Like much of my drowning-in-debt “strategy 2” student loan comrades, I didn’t think twice about diving straight into a master’s degree, bright-eyed and fresh out of my undergraduate course in 2021.

To say I was naive to the extra monetary burden would be an understatement. Even less did I think that, 4 years after finishing my master’s, I ‘d be utilizing the cost savings cash I have actually built up– which I ‘d planned to put towards a deposit to purchase my very first property– to repay my postgraduate loan in full. And yet here I am.This month, in action to the row over countless graduates caught by ballooning financial obligations, the government revealed a 6% cap on rates of interest for strategy 2 undergraduate and “strategy 3” postgraduate loan repayments from 1 September this year.Lucy O’Brien’s master’s loan could have cost her more than ₤ 18,500.

This will provide slight relief to higher earners– those on salaries of ₤ 52,885 or more– who are now paying the maximum rates of interest of 6.2% on their undergraduate loan, along with a more 6.2% on postgraduate loan repayments.However, it was verified

this week that a lot of strategy 2 graduates will still see their interest rate rise in September because of the method it is connected to inflation. In easy terms, the strategy 2 people presently pay between 3.2% and 6.2 %, however this will rise to between 4.1% and 6%. The statement of a rate of interest cap came after months of mounting outrage from thousands of graduates like me, who, regardless of having consistent work and beginning to make large month-to-month repayments since finishing, are caught in a trainee loan” debt trap”where the interest being added dwarfs any headway we make.In the wake of the loans furore, I make sure I wasn’t the only graduate

that– perhaps for the first time– gone to the Student Finance website to examine my remaining financial obligation balance.When I did, I was surprised to see that the quantity I still had to pay back had actually increased from my initial overall loaning of ₤ 51,529 to ₤ 65,879. double quotation mark Though I had at first borrowed ₤ 11,570 and have actually repaid approximately ₤ 2,000, I

still owed ₤ 12,737 My master’s loan, in particular, stood apart– perhaps because I thought that after 3 years of constant repayments, I would have at least made a damage in this

smaller sized loan.
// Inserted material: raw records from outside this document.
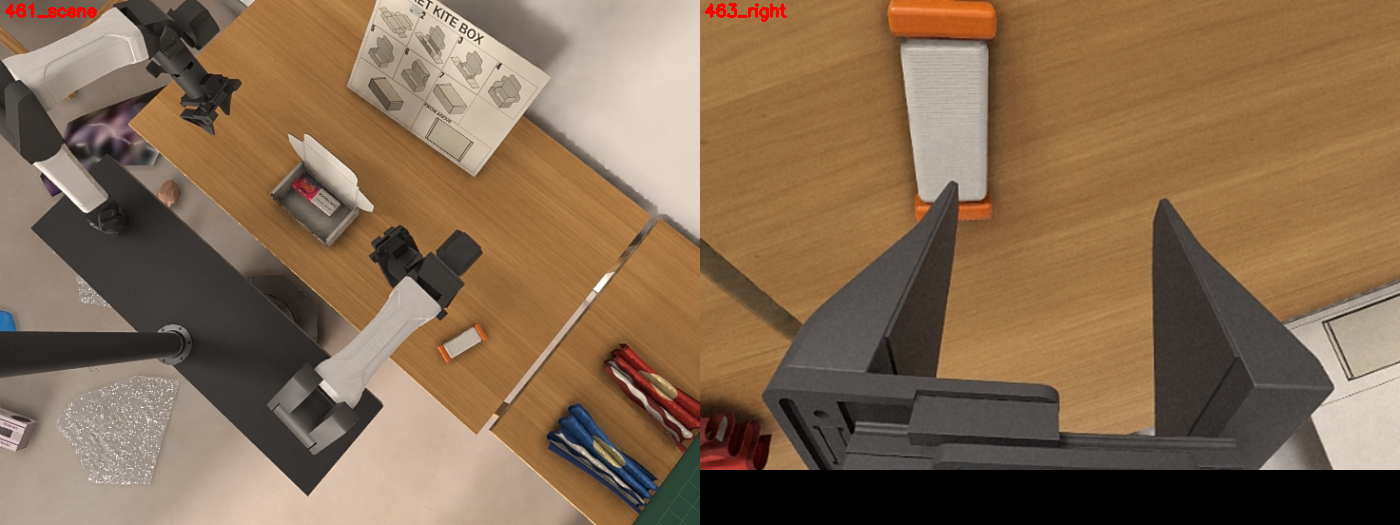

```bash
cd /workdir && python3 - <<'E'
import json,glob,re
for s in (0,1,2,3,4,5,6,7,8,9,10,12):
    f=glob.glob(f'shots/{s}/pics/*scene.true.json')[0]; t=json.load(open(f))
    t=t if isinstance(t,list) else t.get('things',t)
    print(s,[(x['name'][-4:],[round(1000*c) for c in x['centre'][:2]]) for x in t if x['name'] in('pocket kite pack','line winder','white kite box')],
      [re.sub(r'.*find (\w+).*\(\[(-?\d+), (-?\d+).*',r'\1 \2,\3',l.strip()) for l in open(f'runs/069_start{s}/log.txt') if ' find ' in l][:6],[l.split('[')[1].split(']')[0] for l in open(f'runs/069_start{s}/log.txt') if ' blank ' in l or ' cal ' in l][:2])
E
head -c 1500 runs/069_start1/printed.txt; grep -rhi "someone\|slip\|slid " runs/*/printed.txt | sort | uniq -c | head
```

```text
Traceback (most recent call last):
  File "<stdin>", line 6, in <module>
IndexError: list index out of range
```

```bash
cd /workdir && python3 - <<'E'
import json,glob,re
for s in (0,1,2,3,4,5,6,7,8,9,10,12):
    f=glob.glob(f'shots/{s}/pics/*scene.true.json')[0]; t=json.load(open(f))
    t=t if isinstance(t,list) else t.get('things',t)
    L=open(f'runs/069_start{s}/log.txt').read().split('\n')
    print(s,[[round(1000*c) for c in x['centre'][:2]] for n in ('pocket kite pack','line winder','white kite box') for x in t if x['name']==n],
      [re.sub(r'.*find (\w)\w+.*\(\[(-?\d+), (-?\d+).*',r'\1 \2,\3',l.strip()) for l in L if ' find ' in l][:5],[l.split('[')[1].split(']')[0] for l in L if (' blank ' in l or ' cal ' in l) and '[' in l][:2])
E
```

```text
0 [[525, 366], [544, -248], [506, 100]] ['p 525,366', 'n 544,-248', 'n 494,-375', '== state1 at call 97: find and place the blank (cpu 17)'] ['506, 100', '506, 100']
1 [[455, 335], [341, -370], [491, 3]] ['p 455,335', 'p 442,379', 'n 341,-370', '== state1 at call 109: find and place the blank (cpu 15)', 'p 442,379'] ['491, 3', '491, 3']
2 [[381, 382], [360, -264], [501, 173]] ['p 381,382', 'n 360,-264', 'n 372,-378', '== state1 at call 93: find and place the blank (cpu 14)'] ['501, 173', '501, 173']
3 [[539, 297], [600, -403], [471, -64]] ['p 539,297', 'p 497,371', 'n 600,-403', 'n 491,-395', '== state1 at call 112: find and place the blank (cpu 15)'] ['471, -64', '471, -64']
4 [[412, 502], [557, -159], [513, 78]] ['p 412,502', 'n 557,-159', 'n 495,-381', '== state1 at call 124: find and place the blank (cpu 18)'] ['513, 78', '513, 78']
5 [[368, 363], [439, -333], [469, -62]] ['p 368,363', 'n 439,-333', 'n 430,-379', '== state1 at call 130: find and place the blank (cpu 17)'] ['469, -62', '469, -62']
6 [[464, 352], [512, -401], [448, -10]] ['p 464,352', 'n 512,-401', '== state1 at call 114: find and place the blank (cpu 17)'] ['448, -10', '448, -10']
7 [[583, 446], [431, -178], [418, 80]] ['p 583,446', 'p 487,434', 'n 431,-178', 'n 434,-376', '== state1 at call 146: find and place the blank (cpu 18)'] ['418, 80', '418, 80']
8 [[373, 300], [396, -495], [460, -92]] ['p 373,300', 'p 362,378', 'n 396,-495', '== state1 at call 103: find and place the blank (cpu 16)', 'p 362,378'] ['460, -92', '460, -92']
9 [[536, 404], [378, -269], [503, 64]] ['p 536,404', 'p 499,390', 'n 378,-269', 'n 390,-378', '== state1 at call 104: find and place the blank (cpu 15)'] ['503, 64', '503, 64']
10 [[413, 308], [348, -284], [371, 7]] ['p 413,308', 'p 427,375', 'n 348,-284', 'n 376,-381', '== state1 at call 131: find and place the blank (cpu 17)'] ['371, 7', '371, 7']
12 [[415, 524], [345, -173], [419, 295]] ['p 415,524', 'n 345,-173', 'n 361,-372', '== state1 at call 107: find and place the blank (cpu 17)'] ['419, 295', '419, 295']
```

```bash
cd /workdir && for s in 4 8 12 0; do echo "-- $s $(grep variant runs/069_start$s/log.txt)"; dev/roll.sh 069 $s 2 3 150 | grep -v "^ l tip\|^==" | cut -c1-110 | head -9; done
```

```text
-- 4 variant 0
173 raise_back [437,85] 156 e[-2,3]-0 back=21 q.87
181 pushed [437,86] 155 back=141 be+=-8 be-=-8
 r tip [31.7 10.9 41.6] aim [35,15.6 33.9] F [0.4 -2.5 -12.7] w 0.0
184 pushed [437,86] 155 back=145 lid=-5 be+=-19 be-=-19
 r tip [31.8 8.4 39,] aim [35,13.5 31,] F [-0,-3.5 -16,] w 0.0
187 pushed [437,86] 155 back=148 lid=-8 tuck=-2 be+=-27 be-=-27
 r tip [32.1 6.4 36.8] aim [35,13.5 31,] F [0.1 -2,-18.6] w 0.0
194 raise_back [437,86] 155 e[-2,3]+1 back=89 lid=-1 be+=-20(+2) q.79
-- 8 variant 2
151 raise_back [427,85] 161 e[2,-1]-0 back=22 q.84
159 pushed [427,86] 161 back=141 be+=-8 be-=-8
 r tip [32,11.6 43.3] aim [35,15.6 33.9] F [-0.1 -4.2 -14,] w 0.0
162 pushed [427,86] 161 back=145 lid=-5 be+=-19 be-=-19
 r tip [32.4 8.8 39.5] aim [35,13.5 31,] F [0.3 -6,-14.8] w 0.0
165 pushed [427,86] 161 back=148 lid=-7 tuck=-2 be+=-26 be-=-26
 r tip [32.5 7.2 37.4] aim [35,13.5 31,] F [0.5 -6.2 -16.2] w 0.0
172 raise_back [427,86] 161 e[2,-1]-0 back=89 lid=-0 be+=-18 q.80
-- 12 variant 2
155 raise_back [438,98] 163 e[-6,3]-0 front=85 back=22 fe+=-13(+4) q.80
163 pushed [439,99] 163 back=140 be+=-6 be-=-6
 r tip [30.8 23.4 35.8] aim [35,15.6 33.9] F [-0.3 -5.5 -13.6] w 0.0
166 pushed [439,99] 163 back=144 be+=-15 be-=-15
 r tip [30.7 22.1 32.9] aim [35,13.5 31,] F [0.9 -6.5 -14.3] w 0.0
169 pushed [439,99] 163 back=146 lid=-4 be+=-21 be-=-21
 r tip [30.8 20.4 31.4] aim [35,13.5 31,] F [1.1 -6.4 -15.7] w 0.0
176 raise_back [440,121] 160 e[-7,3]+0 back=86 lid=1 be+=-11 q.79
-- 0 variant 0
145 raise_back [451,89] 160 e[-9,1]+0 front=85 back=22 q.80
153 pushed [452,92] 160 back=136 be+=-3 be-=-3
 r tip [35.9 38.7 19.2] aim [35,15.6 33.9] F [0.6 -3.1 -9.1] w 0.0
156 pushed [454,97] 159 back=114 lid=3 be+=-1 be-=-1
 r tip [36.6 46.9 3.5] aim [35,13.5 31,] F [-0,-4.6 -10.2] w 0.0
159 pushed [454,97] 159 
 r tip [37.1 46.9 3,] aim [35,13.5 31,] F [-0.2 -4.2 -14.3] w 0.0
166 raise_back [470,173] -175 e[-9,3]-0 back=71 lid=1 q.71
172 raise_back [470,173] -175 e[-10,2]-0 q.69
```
Evidently not: though I had actually initially borrowed ₤ 11,570 and have actually paid back around ₤ 2,000, I still owed ₤ 12,737. I calculated that if I continued to pay my master’s loan off regular monthly, assuming I stayed on the very same salary and the cap remained at 6%, it would take me till mid-2034 to

clear it, and I would turn over a total of approximately ₤ 7,000 in interest. Essentially, my master’s degree would end up costing me more than ₤ 18,500. So, knowing that my undergraduate financial obligation was merely too huge to deal with, I decided rather to begin clearing my postgraduate loan.At the start of the year, I withdrew a few of my savings initially put away for a house deposit and made a lump-sum payment of ₤ 6,000 (about half of the present total).

I’m planning to do the exact same thing at the end of 2026, so that by this time next year I should be completely rid of my postgraduate loan. You may be believing: is it worth it?The brief response is yes.

There’s a typical theme among us finishes: out of sight, out of mind. Great deals of us, myself consisted of, tend to view our ever-increasing financial obligation as just a fact of life, safe in the knowledge that in thirty years

it will be crossed out anyway.double quotation mark Trainee loan repayments concern our pay cheques on a monthly basis yet continue to make no concrete dent on our pumping up financial obligation However the truth is that it’s crippling us economically. As the cost of living and increasing inflation continue to make life for youths in Britain progressively challenging, trainee loan repayments problem our pay cheques every month yet continue to make no tangible damage on our inflating debt.The worst part is, I remain in a better position than the majority of

. I took out the minimum amount of maintenance loan(along with the standard tuition cost loans) throughout my undergraduate degree after getting an academic scholarship, and returned to my family home to work alongside studying my MA in London.I have lots of buddies that, quickly enough if not currently, will be more than ₤ 100,000 in student loan debt.So, while I may have postponed purchasing a house for another year, it makes good sense in the long term. Not only will I be conserving thousands in interest, it also implies my income will get a healthy increase when devoid of the monthly postgrad loan deduction– cash which I can then return towards building a deposit. This post was amended on 28 April 2026. An inaccurate referral that stated settling trainee financial obligation would

help with your credit rating has actually been removed: student loans do not appear on credit reports and do not affect your credit rating.